Tak , jak pisałam Wam w poście z 6 maja (tutaj), na początku maja postanowiłam zająć się swoją wagą. Choć z pozoru wydaję się szczupła, przy wzroście 160 cm, waga 63,5 kg, to już kilkukilogramowa nadwaga. Zresztą zawsze najlepiej czułam się ważąc poniżej 60 kg. Poza tym chciałam zobaczyć, jak można zdrowo odżywiać się i na dodatek mieć z głowy zakupy i wszelkie przygotowywanie posiłków. W tym celu zamówiłam tzw dietę pudełkową z firmy wygodnadieta.pl.

Codziennie rano kurier przynosił mi w torbie-lodówce 5 posiłków skomponowanych w ten sposób, aby zawierały 1500 kalorii.

Ponieważ nie toleruję mleka, wybrałam także dietę bezlaktozową.

Posiłki były bardzo smaczne i urozmaicone, a nowoczesny system ich pakowania wykluczał możliwość zepsucia się. W tym celu firma wdrożyła i certyfikowała system zarządzania bezpieczeństwem żywności HACCP.

Przez prawie miesiąc posiłki nie powtarzały się i za każdym razem miałam niespodziankę w postaci innego menu. Czasem zdarzały się także potrawy z kuchni międzynarodowej, jak np. sushi.

Potrawy były sporządzane ze świeżych i dobrej jakości produktów, co dało wyczuć się przy ich jedzeniu.

Powyżej śniadanie: plasterki sera regionalnego z dressingiem z suszonych pomidorów podane z cząstkami ogórka i pieczywem, oraz pasta z zielonego groszku.

A to bardzo smaczne drugie śniadanie: serek wiejski z prażonym jabłkiem.

Na obiad mam dzisiaj pieczonego dorsza z sosem szpinakowym, kaszę pęczak oraz gotowane na parze warzywa.

Na podwieczorek chętnie zjem pyszne ciasto bakaliowe,

a na kolację Musakę.

Wszystkie posiłki starannie obserwowałam i w ten sposób nauczyłam się, jak jeść, aby utrzymać wagę, a także zdrowo odżywiać się. Zauważyłam też jakie błędy żywieniowe popełniałam wcześniej.
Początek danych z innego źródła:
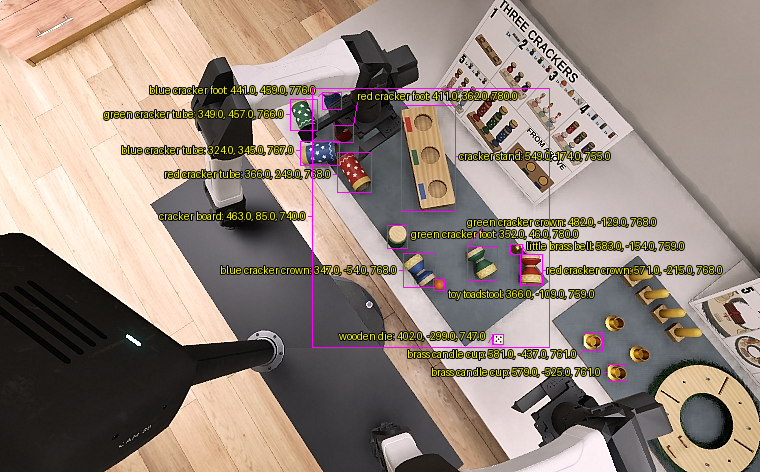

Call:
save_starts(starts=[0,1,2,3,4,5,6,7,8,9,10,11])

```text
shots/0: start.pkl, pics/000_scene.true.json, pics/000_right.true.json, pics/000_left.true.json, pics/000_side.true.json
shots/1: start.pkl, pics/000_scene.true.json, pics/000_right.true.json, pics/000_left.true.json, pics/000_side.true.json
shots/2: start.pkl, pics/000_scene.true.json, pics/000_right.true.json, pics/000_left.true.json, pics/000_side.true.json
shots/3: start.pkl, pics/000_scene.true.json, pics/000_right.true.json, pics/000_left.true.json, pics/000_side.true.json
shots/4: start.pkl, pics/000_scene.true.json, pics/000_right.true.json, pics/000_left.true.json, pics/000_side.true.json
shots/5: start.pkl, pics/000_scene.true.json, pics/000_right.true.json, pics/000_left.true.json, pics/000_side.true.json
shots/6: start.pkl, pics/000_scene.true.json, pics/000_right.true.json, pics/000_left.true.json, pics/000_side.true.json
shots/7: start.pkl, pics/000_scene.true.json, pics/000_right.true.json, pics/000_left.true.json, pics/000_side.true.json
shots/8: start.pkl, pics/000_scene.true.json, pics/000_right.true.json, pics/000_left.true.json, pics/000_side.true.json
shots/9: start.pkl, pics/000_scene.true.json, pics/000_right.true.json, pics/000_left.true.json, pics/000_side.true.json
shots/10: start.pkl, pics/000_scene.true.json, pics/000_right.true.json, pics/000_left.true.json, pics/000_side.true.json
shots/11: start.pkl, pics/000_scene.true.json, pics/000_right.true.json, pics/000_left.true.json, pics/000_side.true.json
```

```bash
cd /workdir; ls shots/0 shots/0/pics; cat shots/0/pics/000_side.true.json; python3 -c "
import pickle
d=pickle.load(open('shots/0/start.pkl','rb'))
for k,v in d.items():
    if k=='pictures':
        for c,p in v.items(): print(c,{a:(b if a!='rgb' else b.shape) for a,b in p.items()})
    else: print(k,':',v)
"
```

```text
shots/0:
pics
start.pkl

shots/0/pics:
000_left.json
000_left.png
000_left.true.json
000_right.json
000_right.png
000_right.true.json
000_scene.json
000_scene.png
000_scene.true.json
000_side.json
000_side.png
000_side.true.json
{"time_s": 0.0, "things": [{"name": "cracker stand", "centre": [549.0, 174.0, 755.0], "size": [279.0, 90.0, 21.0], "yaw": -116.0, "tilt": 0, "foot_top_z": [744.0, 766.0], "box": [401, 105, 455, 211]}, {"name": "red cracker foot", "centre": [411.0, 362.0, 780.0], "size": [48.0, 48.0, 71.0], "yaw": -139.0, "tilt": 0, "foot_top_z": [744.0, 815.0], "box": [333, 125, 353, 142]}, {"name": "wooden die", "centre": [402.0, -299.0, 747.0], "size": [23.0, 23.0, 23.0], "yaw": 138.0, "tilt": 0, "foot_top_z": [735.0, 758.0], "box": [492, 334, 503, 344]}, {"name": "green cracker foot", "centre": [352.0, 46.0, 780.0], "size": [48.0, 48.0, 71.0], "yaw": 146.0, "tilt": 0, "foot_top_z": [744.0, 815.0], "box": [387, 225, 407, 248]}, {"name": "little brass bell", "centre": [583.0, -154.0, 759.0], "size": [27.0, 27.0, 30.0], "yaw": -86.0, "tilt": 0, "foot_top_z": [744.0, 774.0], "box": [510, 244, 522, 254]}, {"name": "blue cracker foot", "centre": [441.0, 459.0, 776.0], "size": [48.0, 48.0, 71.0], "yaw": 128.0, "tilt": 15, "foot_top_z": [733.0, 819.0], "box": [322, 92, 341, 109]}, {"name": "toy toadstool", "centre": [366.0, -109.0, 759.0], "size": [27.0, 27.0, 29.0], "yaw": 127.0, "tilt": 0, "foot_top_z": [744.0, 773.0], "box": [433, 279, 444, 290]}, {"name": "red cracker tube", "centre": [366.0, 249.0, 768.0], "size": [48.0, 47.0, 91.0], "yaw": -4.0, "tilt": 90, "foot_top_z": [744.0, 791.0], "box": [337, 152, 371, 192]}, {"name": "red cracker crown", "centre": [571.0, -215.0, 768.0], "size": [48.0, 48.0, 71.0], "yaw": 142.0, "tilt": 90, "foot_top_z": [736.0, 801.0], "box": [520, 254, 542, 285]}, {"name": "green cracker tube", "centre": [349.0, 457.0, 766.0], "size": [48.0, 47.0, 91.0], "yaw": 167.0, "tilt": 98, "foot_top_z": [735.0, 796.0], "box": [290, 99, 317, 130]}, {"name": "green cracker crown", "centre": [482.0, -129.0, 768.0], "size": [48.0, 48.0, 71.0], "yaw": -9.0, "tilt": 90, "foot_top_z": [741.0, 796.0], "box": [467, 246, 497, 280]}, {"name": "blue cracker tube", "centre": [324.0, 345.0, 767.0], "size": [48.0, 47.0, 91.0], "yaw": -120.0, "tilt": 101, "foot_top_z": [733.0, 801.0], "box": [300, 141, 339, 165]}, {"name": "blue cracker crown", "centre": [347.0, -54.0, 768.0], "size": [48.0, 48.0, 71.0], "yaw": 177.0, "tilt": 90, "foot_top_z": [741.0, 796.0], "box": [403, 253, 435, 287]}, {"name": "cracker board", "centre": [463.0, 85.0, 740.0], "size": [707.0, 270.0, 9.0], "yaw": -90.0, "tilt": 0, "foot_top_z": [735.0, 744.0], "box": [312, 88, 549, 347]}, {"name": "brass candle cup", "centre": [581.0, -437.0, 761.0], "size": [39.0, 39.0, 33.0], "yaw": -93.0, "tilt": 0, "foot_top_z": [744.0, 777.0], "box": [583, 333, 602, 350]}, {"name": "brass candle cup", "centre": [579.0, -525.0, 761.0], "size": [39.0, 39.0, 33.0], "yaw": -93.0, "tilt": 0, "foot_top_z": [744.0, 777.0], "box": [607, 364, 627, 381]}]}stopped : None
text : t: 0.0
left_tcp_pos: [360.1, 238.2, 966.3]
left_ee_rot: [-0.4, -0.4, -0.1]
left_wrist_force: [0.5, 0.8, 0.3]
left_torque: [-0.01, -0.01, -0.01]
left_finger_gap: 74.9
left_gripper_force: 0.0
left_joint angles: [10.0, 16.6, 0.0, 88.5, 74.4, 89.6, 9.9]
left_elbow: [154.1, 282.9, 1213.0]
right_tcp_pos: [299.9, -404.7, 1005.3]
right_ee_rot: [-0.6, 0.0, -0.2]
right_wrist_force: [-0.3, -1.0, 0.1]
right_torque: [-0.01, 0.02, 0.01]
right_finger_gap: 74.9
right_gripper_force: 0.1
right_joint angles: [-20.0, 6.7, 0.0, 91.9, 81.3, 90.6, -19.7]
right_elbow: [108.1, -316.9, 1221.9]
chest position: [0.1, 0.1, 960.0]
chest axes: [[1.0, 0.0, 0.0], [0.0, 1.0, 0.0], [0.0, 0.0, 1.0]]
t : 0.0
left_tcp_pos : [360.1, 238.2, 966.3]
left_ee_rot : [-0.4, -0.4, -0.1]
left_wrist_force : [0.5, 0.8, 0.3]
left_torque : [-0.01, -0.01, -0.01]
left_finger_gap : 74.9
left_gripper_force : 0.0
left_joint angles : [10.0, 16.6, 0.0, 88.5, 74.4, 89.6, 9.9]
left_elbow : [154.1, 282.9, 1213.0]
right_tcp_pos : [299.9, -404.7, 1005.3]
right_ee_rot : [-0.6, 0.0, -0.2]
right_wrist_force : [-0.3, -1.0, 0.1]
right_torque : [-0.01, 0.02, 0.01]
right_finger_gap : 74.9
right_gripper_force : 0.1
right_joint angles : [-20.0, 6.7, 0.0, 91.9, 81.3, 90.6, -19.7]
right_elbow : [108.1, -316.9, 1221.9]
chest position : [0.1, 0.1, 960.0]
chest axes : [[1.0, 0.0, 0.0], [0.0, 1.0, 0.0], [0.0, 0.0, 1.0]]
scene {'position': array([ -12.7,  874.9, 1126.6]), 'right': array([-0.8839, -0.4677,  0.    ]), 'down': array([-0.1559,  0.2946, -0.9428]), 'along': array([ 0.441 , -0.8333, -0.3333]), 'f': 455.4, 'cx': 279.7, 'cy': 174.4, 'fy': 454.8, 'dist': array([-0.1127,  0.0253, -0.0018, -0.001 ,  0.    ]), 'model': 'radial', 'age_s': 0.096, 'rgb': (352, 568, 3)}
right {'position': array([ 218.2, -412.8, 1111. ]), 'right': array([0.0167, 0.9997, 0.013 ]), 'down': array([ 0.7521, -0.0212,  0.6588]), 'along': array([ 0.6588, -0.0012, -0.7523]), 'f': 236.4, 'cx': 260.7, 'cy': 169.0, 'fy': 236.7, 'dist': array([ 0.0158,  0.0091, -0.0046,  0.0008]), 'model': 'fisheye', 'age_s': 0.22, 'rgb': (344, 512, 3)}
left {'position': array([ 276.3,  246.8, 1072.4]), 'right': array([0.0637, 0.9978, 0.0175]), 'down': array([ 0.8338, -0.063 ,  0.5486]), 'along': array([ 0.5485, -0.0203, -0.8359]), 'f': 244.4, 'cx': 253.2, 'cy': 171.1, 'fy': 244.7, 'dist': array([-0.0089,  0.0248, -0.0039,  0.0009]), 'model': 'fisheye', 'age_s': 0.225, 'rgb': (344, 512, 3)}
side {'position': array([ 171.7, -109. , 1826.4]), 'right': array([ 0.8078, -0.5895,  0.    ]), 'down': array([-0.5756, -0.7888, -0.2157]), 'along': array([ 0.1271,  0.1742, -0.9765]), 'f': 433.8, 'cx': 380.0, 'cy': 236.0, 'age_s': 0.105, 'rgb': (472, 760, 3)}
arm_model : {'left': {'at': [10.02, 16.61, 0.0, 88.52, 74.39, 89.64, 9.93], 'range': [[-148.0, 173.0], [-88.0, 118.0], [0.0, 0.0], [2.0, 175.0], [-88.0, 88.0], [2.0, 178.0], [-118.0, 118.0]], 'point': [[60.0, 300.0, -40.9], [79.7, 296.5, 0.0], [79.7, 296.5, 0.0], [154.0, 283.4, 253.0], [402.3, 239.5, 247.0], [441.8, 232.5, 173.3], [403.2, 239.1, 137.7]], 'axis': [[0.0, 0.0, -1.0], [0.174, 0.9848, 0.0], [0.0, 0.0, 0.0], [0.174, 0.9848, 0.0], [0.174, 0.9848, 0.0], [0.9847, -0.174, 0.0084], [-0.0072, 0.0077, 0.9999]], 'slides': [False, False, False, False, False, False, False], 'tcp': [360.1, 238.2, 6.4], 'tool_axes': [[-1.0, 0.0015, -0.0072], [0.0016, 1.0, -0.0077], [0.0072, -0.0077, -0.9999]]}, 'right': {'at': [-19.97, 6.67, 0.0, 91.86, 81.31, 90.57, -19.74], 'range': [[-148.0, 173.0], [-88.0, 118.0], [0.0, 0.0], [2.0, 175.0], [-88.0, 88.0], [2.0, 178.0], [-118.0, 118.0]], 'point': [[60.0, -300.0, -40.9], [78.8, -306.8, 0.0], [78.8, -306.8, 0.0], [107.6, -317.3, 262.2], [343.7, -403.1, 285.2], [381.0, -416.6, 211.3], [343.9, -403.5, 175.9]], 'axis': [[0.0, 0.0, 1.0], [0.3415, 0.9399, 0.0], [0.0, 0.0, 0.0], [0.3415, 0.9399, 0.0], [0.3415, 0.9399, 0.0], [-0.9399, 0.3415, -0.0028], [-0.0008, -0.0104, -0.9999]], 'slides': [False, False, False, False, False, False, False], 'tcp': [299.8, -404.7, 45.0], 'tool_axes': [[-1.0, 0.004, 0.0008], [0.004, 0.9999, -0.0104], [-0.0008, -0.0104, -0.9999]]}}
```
Moje śniadania były zbyt ubogie (bułeczka z wędliną lub serem), nie jadłam drugiego śniadania i podwieczorku, co powodowało, że mój organizm zbyt długo nie dostawał potrzebnego mu do funkcjonowania “paliwa” i w momencie  kiedy je wreszcie otrzymał, odkładał z niego tłuszcz, aby przetrwać do następnego posiłku. Dlatego właśnie niektórzy prawie nic nie jedzą, a jednak tyją. Jadłam także za mało warzyw i owoców w stosunku do np. ziemniaków i mięsa. Zrozumiałam też, że nie trzeba jeść mniej, aby mieć prawidłową wagę. Trzeba tylko dzienną dawkę jedzenia rozłożyć na 5 regularnych posiłków. Warto także jeść produkty bardzo różnorodne, aby dostarczyć organizmowi wszystkich potrzebnych składników.

Teraz przyszedł czas, aby zobaczyć efekty tej diety. Powyżej moja waga sprzed niej.

Bardzo cieszę się, że się na nią zdecydowałam, bo oprócz utraty wagi, znacznie lepiej poczułam się zdrowotnie, nie mówiąc o tym, że miałam o wiele więcej czasu dla siebie (przez miesiąc nie musiałam robić zakupów i przygotowywać posiłków).

Powyżej moja obecna waga. Zważyłam się na tej samej wadze i w tym samym miejscu, aby nie było żadnych przekłamań.

Jestem bardzo zadowolona, bo cel został osiągnięty, a ja prawdopodobnie przedłużę dietę na następny miesiąc.